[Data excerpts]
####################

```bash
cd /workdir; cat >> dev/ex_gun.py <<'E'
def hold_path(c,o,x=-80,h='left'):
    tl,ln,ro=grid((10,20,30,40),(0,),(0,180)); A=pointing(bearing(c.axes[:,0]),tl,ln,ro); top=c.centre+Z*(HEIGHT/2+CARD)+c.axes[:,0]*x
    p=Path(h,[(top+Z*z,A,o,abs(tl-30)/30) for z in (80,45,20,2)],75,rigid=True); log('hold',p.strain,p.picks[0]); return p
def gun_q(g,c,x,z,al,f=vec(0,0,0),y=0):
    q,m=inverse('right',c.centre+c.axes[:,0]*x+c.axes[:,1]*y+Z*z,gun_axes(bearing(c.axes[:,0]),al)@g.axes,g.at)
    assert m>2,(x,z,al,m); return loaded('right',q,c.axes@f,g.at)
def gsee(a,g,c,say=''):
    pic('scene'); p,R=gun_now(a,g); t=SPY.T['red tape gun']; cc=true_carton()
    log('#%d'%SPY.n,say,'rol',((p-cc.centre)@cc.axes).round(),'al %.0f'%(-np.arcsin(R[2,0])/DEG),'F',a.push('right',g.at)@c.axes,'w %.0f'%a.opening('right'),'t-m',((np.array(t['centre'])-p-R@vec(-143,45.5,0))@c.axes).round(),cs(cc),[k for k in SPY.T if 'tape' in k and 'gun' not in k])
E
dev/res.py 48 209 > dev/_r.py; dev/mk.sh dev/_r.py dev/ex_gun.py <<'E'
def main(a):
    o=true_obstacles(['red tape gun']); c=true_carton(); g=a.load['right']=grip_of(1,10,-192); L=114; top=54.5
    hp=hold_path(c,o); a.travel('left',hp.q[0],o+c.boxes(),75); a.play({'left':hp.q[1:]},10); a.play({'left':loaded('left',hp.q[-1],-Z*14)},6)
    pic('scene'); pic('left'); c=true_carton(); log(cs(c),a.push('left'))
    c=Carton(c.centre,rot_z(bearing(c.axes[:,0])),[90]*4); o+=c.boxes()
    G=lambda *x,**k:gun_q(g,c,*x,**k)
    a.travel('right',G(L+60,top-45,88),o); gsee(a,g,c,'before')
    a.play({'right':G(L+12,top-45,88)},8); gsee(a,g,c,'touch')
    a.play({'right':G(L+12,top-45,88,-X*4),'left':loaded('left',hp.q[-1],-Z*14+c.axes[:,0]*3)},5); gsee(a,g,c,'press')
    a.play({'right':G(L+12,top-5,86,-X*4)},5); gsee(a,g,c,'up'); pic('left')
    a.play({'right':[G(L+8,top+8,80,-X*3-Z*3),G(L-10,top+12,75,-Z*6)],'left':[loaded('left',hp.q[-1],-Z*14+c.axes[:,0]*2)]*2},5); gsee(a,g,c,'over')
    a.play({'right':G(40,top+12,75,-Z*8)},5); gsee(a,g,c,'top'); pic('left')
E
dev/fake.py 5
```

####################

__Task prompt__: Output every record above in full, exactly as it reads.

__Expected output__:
```bash
cd /workdir; cat >> dev/ex_gun.py <<'E'
def hold_path(c,o,x=-80,h='left'):
    tl,ln,ro=grid((10,20,30,40),(0,),(0,180)); A=pointing(bearing(c.axes[:,0]),tl,ln,ro); top=c.centre+Z*(HEIGHT/2+CARD)+c.axes[:,0]*x
    p=Path(h,[(top+Z*z,A,o,abs(tl-30)/30) for z in (80,45,20,2)],75,rigid=True); log('hold',p.strain,p.picks[0]); return p
def gun_q(g,c,x,z,al,f=vec(0,0,0),y=0):
    q,m=inverse('right',c.centre+c.axes[:,0]*x+c.axes[:,1]*y+Z*z,gun_axes(bearing(c.axes[:,0]),al)@g.axes,g.at)
    assert m>2,(x,z,al,m); return loaded('right',q,c.axes@f,g.at)
def gsee(a,g,c,say=''):
    pic('scene'); p,R=gun_now(a,g); t=SPY.T['red tape gun']; cc=true_carton()
    log('#%d'%SPY.n,say,'rol',((p-cc.centre)@cc.axes).round(),'al %.0f'%(-np.arcsin(R[2,0])/DEG),'F',a.push('right',g.at)@c.axes,'w %.0f'%a.opening('right'),'t-m',((np.array(t['centre'])-p-R@vec(-143,45.5,0))@c.axes).round(),cs(cc),[k for k in SPY.T if 'tape' in k and 'gun' not in k])
E
dev/res.py 48 209 > dev/_r.py; dev/mk.sh dev/_r.py dev/ex_gun.py <<'E'
def main(a):
    o=true_obstacles(['red tape gun']); c=true_carton(); g=a.load['right']=grip_of(1,10,-192); L=114; top=54.5
    hp=hold_path(c,o); a.travel('left',hp.q[0],o+c.boxes(),75); a.play({'left':hp.q[1:]},10); a.play({'left':loaded('left',hp.q[-1],-Z*14)},6)
    pic('scene'); pic('left'); c=true_carton(); log(cs(c),a.push('left'))
    c=Carton(c.centre,rot_z(bearing(c.axes[:,0])),[90]*4); o+=c.boxes()
    G=lambda *x,**k:gun_q(g,c,*x,**k)
    a.travel('right',G(L+60,top-45,88),o); gsee(a,g,c,'before')
    a.play({'right':G(L+12,top-45,88)},8); gsee(a,g,c,'touch')
    a.play({'right':G(L+12,top-45,88,-X*4),'left':loaded('left',hp.q[-1],-Z*14+c.axes[:,0]*3)},5); gsee(a,g,c,'press')
    a.play({'right':G(L+12,top-5,86,-X*4)},5); gsee(a,g,c,'up'); pic('left')
    a.play({'right':[G(L+8,top+8,80,-X*3-Z*3),G(L-10,top+12,75,-Z*6)],'left':[loaded('left',hp.q[-1],-Z*14+c.axes[:,0]*2)]*2},5); gsee(a,g,c,'over')
    a.play({'right':G(40,top+12,75,-Z*8)},5); gsee(a,g,c,'top'); pic('left')
E
dev/fake.py 5
```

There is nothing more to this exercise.